一等星センセーション―日陰女子、イケメンアイドルになります!?―
――頑張った分だけ、積み上がって磨かれていく感覚。
歌い繋ぐ瞬間に、フォーメーションが動いて誰かとすれ違う瞬間に、メンバー達と視線が交わる。
「――flying-Hi」
歌のラスト、天に向かって手を挙げるモーションが5人全員で揃う。
(うわ……、今めちゃくちゃ綺麗に揃った!)
バラバラだったパズルのピースが、ちょっとずつ繋がってその絵柄が見えてくるようなワクワク感。

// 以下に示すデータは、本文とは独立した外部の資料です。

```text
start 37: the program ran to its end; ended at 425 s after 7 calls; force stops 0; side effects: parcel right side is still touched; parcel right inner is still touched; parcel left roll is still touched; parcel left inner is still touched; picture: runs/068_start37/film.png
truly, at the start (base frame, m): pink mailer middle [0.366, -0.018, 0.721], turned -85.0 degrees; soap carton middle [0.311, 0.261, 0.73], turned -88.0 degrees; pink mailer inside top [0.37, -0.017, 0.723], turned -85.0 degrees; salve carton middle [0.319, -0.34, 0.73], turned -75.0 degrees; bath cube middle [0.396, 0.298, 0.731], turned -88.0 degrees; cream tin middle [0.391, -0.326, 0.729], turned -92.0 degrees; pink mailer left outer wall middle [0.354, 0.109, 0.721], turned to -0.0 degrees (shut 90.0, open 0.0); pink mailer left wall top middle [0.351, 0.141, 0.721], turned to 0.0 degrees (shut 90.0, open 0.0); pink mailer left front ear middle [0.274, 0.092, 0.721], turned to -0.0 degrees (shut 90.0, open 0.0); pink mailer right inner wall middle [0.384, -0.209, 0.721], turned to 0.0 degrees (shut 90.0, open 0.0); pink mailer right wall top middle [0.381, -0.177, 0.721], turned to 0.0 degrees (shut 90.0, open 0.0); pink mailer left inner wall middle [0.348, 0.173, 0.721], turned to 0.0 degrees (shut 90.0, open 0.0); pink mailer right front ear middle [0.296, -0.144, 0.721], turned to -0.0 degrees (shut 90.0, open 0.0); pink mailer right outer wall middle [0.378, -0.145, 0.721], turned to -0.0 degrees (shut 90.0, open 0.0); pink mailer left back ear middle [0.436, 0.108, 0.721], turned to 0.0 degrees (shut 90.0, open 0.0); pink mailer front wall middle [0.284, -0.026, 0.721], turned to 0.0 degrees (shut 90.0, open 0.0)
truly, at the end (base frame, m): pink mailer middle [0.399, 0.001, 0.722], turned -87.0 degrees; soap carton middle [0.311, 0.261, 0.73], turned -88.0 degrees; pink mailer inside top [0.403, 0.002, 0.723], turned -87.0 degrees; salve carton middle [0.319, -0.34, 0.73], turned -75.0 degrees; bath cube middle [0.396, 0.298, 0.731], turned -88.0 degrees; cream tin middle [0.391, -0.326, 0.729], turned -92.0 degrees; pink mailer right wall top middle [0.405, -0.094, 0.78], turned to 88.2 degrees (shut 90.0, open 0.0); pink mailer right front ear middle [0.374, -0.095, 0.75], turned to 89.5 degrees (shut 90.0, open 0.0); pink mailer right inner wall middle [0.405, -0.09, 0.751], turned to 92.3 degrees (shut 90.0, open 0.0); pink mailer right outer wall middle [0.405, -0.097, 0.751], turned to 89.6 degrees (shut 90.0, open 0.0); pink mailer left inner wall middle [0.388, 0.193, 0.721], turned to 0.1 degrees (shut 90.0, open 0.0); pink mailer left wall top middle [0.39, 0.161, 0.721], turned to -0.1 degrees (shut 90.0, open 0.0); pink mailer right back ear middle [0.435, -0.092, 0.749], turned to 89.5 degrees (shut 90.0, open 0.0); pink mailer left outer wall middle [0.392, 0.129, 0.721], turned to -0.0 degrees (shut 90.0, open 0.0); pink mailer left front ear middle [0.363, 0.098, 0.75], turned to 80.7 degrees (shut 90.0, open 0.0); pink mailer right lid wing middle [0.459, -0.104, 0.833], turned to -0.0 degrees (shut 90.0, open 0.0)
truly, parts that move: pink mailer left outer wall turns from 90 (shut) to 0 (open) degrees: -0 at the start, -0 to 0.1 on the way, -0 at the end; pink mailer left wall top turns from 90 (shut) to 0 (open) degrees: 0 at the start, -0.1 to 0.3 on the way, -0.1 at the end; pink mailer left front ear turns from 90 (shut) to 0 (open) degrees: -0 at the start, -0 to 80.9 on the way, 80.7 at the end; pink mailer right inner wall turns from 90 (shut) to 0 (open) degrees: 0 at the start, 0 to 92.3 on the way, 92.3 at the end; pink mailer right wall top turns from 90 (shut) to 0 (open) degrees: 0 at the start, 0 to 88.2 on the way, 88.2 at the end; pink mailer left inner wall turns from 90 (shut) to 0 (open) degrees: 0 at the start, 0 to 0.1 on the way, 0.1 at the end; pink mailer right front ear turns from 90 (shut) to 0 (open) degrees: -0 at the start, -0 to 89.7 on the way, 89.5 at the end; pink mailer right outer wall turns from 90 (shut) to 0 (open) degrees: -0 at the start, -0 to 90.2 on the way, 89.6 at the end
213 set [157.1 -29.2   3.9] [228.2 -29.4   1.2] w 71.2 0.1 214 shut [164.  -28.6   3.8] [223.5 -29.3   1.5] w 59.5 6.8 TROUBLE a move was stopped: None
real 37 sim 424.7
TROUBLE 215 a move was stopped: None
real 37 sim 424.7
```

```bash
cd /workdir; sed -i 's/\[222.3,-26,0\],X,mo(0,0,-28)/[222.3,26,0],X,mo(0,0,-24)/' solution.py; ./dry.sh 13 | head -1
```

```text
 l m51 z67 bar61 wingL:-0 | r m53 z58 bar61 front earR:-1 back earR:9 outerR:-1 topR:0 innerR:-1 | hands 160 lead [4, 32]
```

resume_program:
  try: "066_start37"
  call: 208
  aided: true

かけ算みたいにみんなの変化が重なって、膨らんでいく過程が嬉しくて、楽しい。
(他のお仕事もこのくらい楽しくできたらいいのに)
息が上がる疲労感も清々しい。
「今の、過去1よかったんじゃね!?」
センターに立つ南が興奮気味にみんなのことを見渡す。
「俺も思った!噛み合ってたって言うの?
気持ち良かったわぁ」
蓮も珍しく浮ついた様子で食い気味にそう言った。
「まだまだこんなの、最低合格ラインでしょ」
「……まぁまぁかな」
言いながらユウキも昊も満更でもなさそうで。
(みんなも同じこと思ってた!)
flying-Hiっていうグループとしても、ひとつになりつつある実感に胸が湧く。
「ちょっと上振れたからって調子乗んなー。
今の感覚覚えて、それを安定させてけ」
「はーい!」
Ryoさんの返事をしても、わいわいと喜んではしゃぐ私たちに、仁王立ちしたRyoさんが“しゃあねぇな”と呆れ笑いする。
「まぁいいじゃないですか。アイドルの卵達の青春。かわいくって」
その隣で冴さんは、微笑ましそうに私たちの様子を見守っていた。
この時の私は、みんなと一緒に歌って踊れることがただ楽しくて。
“アイドル”って仕事がどんなものか、ちゃんと実感できてなかったような気がする。